Of course, sometimes you are the one who can’t help saying things that aren’t true. You tell yourself that walking around in a navy jersey, a skirt and a scowl, you could easily be mistaken for a truanting sixth former. You tell yourself you’d rather be quietly admired by a select few than worshipped by millions. Then there are the days when you decide over and over again that the little tiny holes that have recently appeared in your best jumpers are a result of them catching on, I don’t know ... hooks. But when it comes to these stray hooks dotted about your home, one thing is clear: they don’t exist. What do exist are moths.

Distinct rustle

The night before the mothman was due I thought of the pesky creatures gathering for their last supper. I didn’t quite envisage little linen bibs but I set the scene in my mind. I saw soft candlelight. I heard a string quartet playing Love is Like a Butterfly. I designed the menu: The shallow ribbed cuff of a white angora cardigan followed by: The corner of a sash from a navy silk jersey dress

And to finish: A pink cashmere pom-pom (perhaps with a bit of kilted blackwatch tartan as a savoury?)
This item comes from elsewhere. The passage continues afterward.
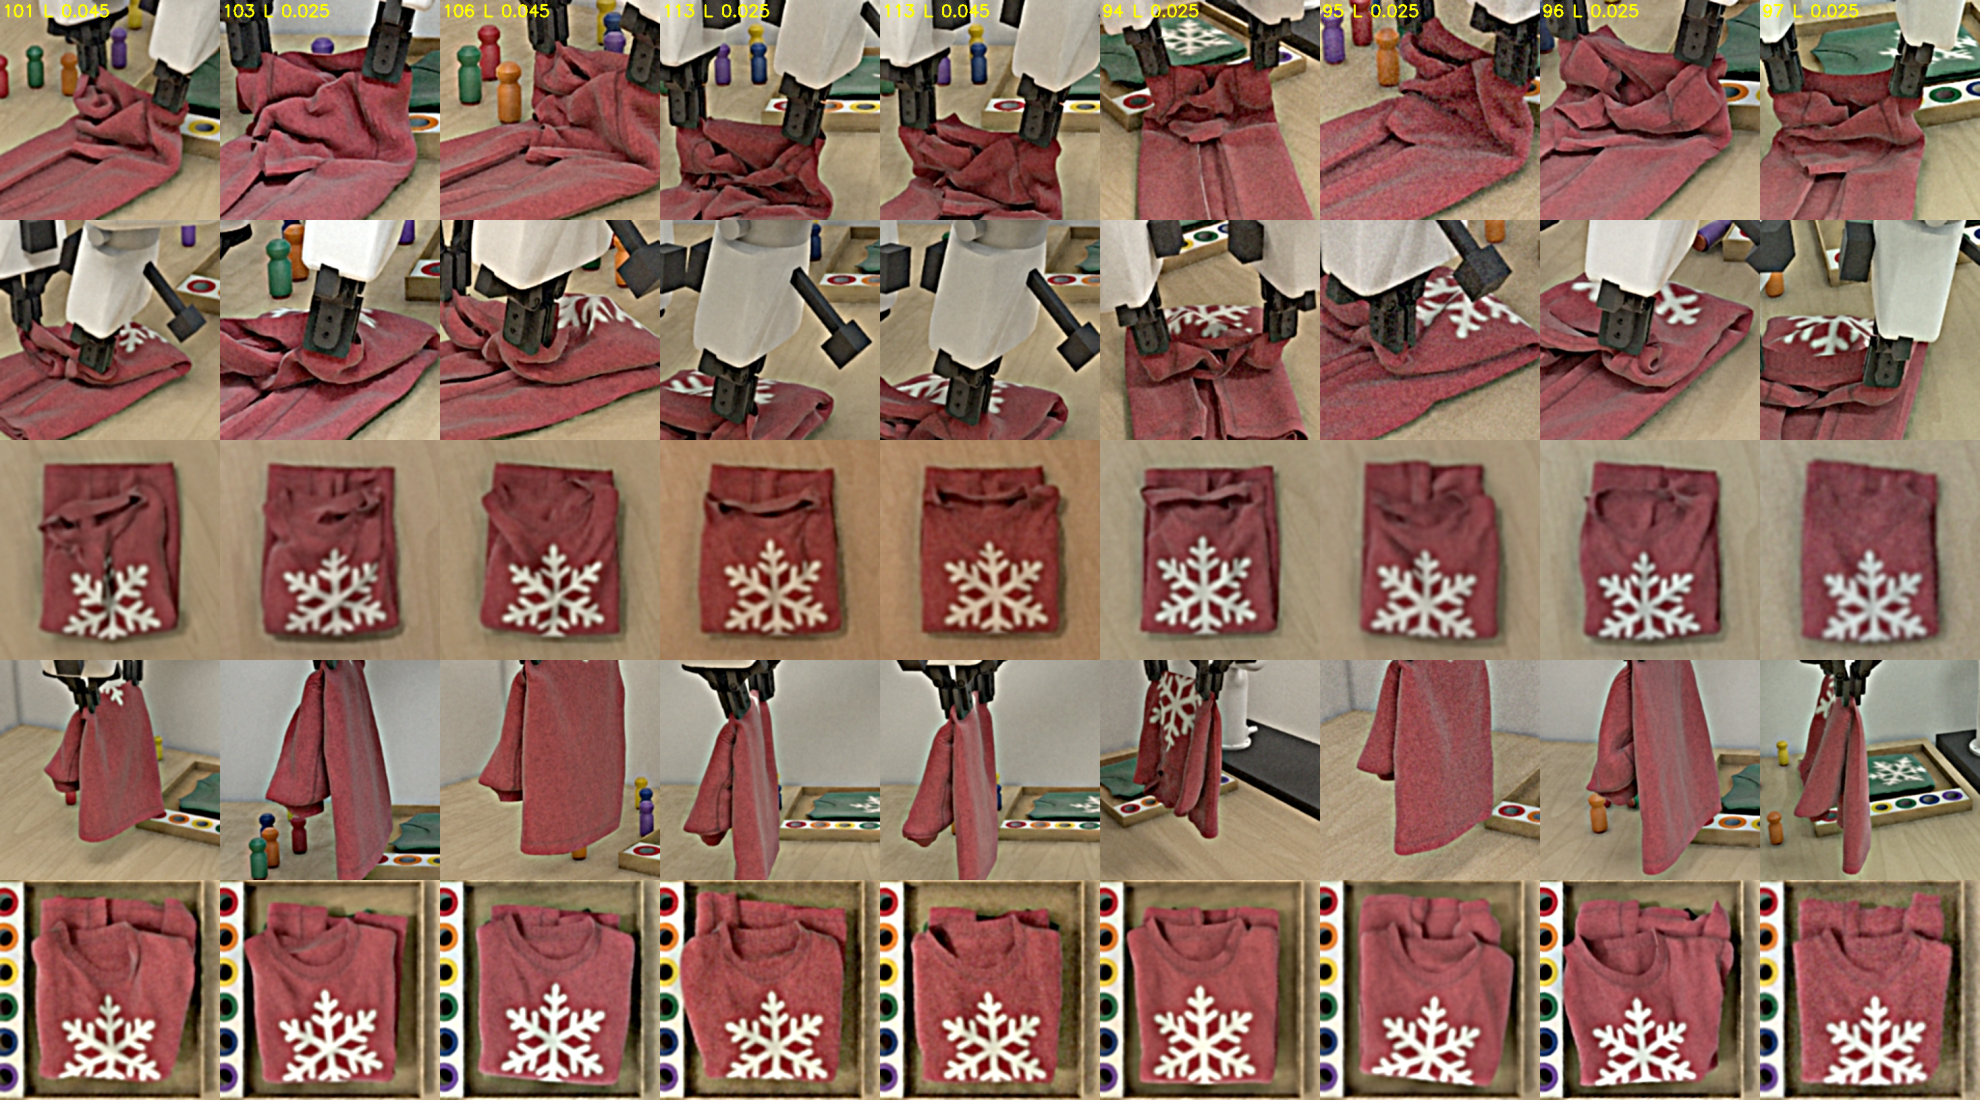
“Tomorrow, the mothman cometh,” I spoke the words into my wardrobe with ceremony. “So it’s last orders, fellas.” There was a distinct rustle in response, which was funny, because the mothman was called Russell. These moths aren’t monsters. They’re actually quite considerate. When they took a chunk out of my best Prada cardigan it was from a section behind the neckline that doesn’t show at all. That’s class, no? And they are groovers: the only damage they’ve done to the carpet is in the warm patch under the speakers.

“I will do an assessment, then suggest the treatment,” the mothman said. It sounded a serious business; almost, well, psychiatric. I felt the desire to apologise. Certain amounts of shame, for me, are wrapped up in any visit of this sort. I don’t really like to be helped — I like to be the one who helps others — let alone assessed and treated. I know I am one for taking things personally. I felt a pang today when a musician on the radio described something as “a diminished seventh”. I couldn’t help feeling to blame. The prospect of the assessment put me on the back foot. I felt shabby. The side of me that fully expected my life to turn out like Nancy’s in Oliver! felt the old throb of wounded pride. Would the van itself, parked outside, be emblazoned with “Terminex”, which sounds like a firm of hitmen specialising in romances gone awry? Were the moths a mark against me, morally, spiritually, hygiene-wise? Did they prove things about me I had always hoped weren’t true? The fear I really nursed was concerning my “treatment”. Worst-case scenario was that it would be the same as was meted out to a friend by her mothman. She was told she must either throw out or dry-clean every garment, every blanket, in her home. That would be insupportable. We would have to move.

Russell came, he saw, he conquered. I will have two follow-up visits three weeks apart. He was not overly judgemental. I could see I was in good hands. I will not have to get a whole load of new clothes. Oh.